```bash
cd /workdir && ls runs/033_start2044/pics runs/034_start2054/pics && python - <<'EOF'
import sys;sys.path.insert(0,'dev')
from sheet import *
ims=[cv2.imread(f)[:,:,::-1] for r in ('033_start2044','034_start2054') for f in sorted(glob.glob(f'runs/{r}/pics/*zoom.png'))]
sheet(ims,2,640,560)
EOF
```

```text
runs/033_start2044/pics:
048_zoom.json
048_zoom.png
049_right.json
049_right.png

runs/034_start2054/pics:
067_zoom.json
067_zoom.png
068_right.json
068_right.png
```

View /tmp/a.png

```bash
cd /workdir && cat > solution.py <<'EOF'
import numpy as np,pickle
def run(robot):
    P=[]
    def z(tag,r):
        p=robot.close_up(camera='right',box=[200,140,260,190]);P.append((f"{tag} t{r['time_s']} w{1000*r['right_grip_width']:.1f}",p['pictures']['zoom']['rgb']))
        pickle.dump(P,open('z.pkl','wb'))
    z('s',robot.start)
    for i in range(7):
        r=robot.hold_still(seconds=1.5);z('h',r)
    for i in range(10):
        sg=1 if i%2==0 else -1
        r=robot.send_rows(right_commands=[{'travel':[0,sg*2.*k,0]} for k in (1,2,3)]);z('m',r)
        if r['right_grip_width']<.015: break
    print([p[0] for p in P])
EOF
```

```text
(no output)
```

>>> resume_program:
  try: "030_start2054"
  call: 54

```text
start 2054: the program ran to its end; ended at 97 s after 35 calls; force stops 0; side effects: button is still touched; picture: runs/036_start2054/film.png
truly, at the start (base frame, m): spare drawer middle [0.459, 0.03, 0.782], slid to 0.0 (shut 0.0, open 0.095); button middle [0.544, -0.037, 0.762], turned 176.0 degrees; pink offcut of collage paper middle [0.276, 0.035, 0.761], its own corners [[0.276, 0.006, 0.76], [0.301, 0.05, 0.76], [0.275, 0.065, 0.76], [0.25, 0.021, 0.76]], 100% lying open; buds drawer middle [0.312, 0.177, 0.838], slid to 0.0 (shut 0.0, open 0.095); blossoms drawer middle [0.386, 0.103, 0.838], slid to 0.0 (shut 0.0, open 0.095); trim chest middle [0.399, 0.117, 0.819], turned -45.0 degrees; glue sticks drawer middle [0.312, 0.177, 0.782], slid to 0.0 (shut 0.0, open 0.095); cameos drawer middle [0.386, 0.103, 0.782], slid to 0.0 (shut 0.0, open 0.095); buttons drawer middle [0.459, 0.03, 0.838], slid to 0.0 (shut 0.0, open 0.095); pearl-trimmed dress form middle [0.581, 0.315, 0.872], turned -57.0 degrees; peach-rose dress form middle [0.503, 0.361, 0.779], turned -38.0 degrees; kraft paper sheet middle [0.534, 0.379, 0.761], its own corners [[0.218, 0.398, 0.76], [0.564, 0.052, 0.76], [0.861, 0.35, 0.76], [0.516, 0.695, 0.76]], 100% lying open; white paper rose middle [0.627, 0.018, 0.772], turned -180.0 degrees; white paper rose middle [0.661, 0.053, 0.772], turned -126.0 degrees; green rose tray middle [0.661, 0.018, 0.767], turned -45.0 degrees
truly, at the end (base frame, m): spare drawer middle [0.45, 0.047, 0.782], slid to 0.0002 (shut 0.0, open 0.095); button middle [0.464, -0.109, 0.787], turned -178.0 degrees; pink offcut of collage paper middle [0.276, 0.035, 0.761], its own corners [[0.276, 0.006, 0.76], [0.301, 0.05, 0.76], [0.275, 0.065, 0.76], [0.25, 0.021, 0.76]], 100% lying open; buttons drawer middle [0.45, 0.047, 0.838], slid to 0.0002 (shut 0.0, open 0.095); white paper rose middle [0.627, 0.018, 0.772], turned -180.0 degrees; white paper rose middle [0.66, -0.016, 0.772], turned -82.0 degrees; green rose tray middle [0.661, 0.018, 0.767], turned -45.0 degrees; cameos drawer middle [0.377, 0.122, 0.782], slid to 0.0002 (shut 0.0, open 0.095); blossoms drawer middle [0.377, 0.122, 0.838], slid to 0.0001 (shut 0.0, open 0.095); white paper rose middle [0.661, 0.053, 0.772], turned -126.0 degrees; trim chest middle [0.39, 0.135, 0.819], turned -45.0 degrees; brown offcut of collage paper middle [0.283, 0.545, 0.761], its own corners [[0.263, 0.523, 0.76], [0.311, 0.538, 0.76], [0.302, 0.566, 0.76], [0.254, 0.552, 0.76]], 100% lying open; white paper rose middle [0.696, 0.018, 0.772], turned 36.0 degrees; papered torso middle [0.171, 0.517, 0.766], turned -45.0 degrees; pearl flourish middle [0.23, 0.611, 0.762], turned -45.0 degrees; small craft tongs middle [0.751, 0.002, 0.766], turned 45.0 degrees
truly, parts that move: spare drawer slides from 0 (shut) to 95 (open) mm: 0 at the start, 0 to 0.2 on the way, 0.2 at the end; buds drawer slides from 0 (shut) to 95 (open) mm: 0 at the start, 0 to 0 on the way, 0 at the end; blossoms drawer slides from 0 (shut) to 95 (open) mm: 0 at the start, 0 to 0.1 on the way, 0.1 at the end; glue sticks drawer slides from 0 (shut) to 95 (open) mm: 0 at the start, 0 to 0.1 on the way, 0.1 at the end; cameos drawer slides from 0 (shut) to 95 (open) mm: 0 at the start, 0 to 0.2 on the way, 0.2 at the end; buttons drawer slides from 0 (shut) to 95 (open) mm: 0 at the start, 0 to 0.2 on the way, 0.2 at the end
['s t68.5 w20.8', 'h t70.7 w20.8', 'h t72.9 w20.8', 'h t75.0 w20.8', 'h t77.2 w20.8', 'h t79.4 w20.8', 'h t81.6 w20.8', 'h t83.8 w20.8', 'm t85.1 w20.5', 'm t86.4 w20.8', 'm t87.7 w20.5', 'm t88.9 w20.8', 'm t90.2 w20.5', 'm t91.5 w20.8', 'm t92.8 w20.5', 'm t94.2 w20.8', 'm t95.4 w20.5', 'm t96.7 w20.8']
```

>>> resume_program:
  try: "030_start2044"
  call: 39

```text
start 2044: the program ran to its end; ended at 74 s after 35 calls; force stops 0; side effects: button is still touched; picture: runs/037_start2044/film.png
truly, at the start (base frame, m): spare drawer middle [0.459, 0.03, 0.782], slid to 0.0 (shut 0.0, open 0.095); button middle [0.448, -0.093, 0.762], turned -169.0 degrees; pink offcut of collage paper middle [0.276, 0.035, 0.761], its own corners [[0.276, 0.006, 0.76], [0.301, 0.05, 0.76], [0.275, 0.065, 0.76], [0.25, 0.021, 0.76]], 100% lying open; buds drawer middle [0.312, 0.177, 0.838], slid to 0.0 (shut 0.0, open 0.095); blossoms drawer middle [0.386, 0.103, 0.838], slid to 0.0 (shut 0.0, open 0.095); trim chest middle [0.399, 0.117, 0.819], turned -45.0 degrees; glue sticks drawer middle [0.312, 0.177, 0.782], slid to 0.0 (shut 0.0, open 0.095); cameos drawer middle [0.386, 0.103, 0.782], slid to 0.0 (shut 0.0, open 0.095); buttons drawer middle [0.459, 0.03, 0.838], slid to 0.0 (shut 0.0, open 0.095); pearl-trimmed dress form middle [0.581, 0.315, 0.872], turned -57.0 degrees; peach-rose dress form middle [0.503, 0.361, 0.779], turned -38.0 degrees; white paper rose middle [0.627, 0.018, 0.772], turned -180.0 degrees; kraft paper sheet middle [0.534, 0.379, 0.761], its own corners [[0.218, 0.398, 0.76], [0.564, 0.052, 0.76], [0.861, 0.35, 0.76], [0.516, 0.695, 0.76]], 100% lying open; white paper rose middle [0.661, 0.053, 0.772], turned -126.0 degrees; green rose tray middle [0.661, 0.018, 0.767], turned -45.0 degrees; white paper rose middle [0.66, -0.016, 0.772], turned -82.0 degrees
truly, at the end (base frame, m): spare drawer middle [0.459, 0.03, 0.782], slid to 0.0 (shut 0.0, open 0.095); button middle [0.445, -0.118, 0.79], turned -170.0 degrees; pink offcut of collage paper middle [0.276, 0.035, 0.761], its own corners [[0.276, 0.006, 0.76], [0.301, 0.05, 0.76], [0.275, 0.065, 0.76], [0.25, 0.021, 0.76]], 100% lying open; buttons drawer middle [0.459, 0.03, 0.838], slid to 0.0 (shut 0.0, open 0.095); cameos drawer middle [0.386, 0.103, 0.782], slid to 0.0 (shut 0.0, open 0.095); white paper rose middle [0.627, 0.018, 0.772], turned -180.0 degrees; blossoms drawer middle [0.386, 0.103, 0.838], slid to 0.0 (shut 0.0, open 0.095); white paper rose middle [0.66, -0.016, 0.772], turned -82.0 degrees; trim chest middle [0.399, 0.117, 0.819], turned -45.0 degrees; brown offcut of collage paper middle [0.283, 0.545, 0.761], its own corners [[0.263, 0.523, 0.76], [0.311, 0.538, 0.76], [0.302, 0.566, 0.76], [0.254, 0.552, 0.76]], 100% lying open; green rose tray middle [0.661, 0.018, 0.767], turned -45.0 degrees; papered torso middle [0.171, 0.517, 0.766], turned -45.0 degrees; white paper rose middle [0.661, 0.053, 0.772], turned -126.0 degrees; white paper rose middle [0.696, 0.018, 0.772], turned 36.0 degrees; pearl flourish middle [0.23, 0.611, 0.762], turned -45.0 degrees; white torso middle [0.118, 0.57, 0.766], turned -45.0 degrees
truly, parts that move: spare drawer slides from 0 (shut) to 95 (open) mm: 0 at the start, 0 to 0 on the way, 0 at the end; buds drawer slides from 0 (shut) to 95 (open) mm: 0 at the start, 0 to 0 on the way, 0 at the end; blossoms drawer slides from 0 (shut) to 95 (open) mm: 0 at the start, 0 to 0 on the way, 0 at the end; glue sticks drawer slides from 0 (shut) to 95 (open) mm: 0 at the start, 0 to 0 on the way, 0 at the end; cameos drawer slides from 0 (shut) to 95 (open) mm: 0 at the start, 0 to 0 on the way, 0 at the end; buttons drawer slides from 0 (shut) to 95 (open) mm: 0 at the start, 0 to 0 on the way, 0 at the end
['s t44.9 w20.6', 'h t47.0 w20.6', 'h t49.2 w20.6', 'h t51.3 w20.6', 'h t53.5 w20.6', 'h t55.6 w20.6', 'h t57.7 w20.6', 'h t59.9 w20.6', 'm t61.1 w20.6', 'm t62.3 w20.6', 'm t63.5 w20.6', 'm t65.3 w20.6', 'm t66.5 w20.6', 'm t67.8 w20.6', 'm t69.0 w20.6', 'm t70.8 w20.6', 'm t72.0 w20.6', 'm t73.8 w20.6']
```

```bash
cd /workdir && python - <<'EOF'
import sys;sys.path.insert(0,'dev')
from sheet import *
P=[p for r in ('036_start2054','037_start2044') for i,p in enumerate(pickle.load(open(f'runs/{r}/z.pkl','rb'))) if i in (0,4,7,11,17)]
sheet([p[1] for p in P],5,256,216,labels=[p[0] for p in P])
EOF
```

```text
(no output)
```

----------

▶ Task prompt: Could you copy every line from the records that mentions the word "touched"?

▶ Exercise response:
start 2054: the program ran to its end; ended at 97 s after 35 calls; force stops 0; side effects: button is still touched; picture: runs/036_start2054/film.png
start 2044: the program ran to its end; ended at 74 s after 35 calls; force stops 0; side effects: button is still touched; picture: runs/037_start2044/film.png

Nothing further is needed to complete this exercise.